UNITED STATES
SECURITIES AND EXCHANGE COMMISSION
Washington, D.C. 20549
 
Form 8-K
 
CURRENT REPORT
Pursuant to Section 13 or 15(d) of the Securities Exchange Act of 1934
 
Date of Report (Date of earliest event reported):  04/30/2012
 
Parkway Properties, Inc.
(Exact name of registrant as specified in its charter)
 
Commission File Number:  001-11533
 
Maryland
  
74-2123597
(State or other jurisdiction of
  
(IRS Employer
incorporation)
  
Identification No.)
 
Bank of America Center, Suite 2400
390 North Orange Avenue
Orlando, FL 32801
(Address of principal executive offices, including zip code)
 
(407) 650-0593
(Registrant’s telephone number, including area code)
 
(Former name or former address, if changed since last report)
 
Check the appropriate box below if the Form 8-K filing is intended to simultaneously satisfy the filing obligation of the registrant under any of the following provisions:

[  ]  Written communications pursuant to Rule 425 under the Securities Act (17 CFR 230.425)
[X]  Soliciting material pursuant to Rule 14a-12 under the Exchange Act (17 CFR 240.14a-12)
[  ]  Pre-commencement communications pursuant to Rule 14d-2(b) under the Exchange Act (17 CFR 240.14d-2(b))
[  ]  Pre-commencement communications pursuant to Rule 13e-4(c) under the Exchange Act (17 CFR 240.13e-4(c))
 

 
Item 1.01.    Entry into a Material Definitive Agreement
 
Hearst Tower Purchase and Sale Agreement

On April 30, 2012, Parkway Properties, Inc. ("the "Company"), through its operating partnership, Parkway Properties LP, entered into a purchase and sale agreement with 214 North Tryon, LLC (the "Seller") to acquire a fee simple interest in Hearst Tower, 972,000 square foot office building located in Charlotte's central business district. The Seller is not affiliated with the Company or its advisors. Seller is an affiliate of Bank of America, N.A., which is a lender and Syndication Agent under the Company's Amended and Restated Credit Agreement (the "Credit Facility"). The purchase and sale agreement contains customary representations and warranties by the Seller, is subject to customary due diligence procedures and closing conditions and is expected to close in the second quarter of 2012. Until the closing of the purchase of the property, there can be no assurance that the Company will acquire the property.

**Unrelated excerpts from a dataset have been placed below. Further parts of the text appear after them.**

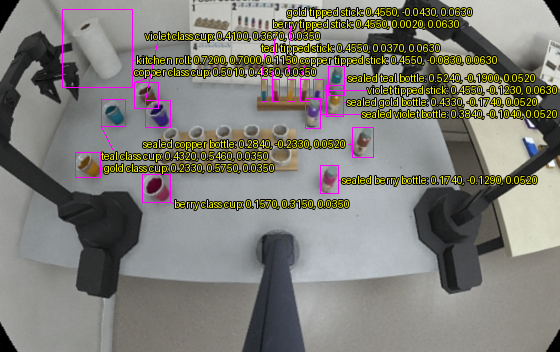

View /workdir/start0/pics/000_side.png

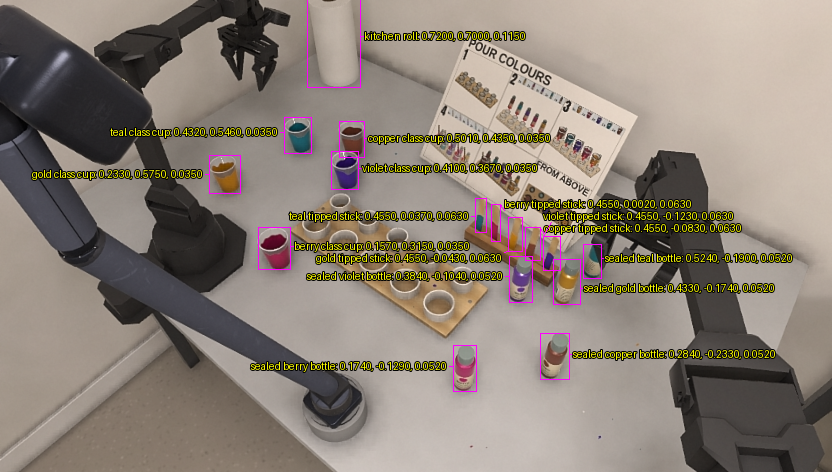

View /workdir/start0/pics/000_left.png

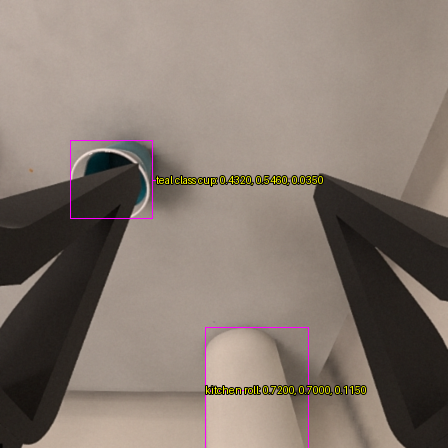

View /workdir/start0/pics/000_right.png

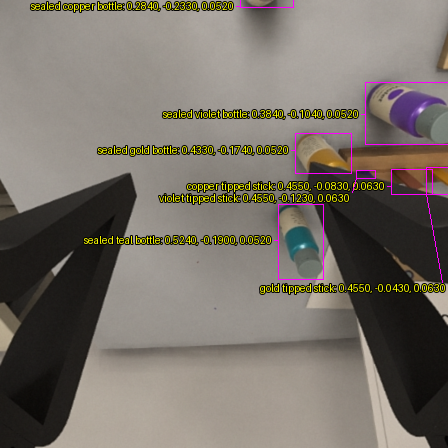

The contract purchase price of the property is approximately $250 million, exclusive of closing costs. In connection with the acquisition of the property, the Company deposited $12.5 million in escrow. Such deposit will be credited towards the purchase price of the property. The Company intends to fund the purchase price with cash received from previously announced equity investment by TPG VI Pantera Holdings, L.P. ("TPG") combined with borrowings on the Company's Credit Facility. The Company may seek to obtain financing on the property post-closing. However, there is no guarantee that it will be able to obtain financing on terms it believes are favorable, or at all.

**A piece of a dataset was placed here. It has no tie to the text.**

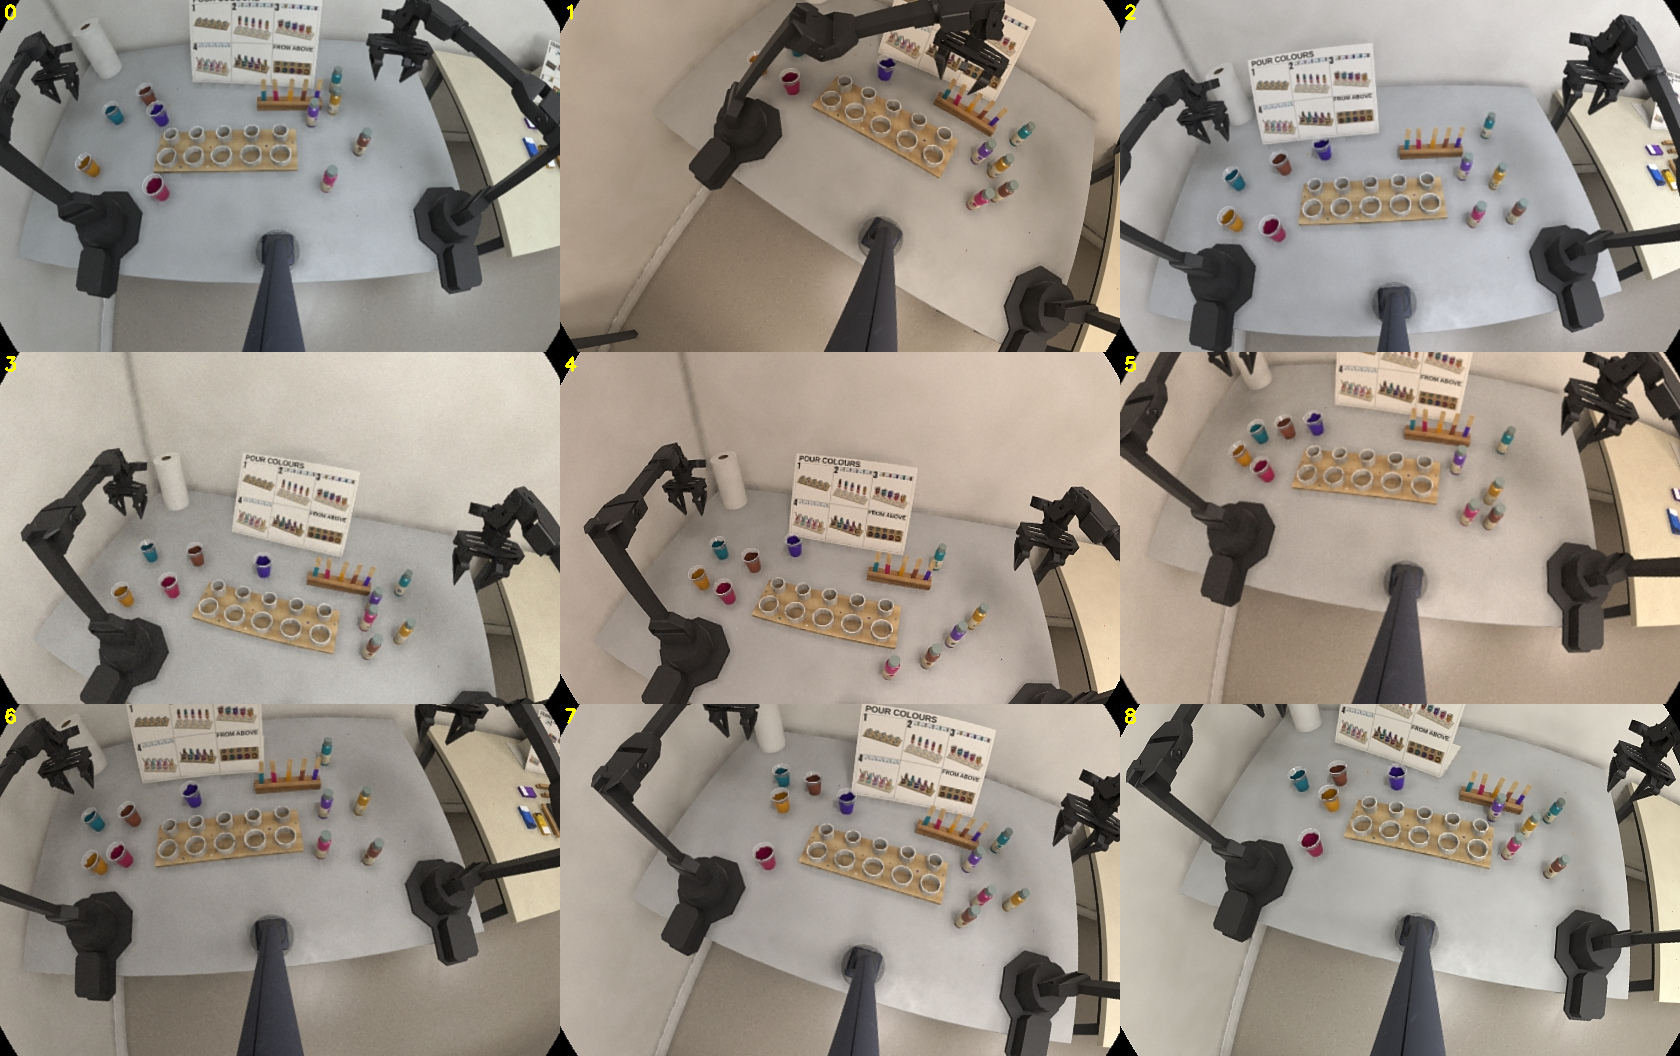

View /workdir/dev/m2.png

CAUTIONARY STATEMENTS REGARDING FORWARD-LOOKING INFORMATION

Certain statements in this document that are not in the present or past tense or discuss the Company's expectations (including the use of the words anticipate, believe, forecast, intends, project, or other similar expressions) are forward-looking statements within the meaning of the federal securities laws and as such are based upon the Company's current belief as to the outcome and timing of future events. Examples of forward-looking statements include expectations as to the timing of acquisitions and dispositions and descriptions relating to these expectations. There can be no assurance that future developments affecting the Company will be those anticipated by the Company. These forward-looking statements involve risks and uncertainties (some of which are beyond the control of the Company) and are subject to change based upon various factors, including but not limited to the following risks and uncertainties: changes in the real estate industry and in performance of the financial markets; the demand for and market acceptance of the Company's properties for rental purposes; the amount and growth of the Company's expenses; tenant financial difficulties and general economic conditions, including interest rates, as well as economic conditions in those areas where the Company owns properties; risks associated with joint venture partners; the risks associated with the ownership and development of real property; the failure of the TPG transaction to close; the failure to acquire or sell properties (including Hearst Tower) as and when anticipated; termination of property management contracts, the bankruptcy or insolvency of companies for which Parkway provides property management services or the sale of these properties, the risk that a condition to closing of these transactions may not be satisfied; the timing to consummate the proposed transactions; and other risks and uncertainties detailed from time to time in the Company's SEC filings. Should one or more of these risks or uncertainties occur, or should underlying assumptions prove incorrect, the Company's results could differ materially from those expressed in the forward-looking statements. The Company does not undertake to update forward-looking statements.

Additional Information

This report is being filed in respect of the proposed equity investment transaction involving the Company and TPG. The Company will file with the SEC and mail or otherwise provide to its stockholders a proxy statement regarding the conversion of any shares of preferred stock of the Company issued to TPG in connection with TPG's proposed equity investment in the Company into shares of the Company's common stock. The Company also will be filing other documents with the SEC. Investors and security holders are urged to read the proxy statement and other documents relating to such acquisition when they become available, because they will contain important information. Investors and security holders may obtain a free copy of the proxy statement and other documents that the Company files with the SEC (when available) from the SEC's website at www.sec.gov and the Company's website at www.pky.com. In addition, the proxy statement and other documents filed by the Company with the SEC (when available) may be obtained from the Company free of charge by directing a request to Parkway Properties, Inc., 390 North Orange Avenue, Suite 2400, Orlando, Florida 32801, Attention: Investor Relations.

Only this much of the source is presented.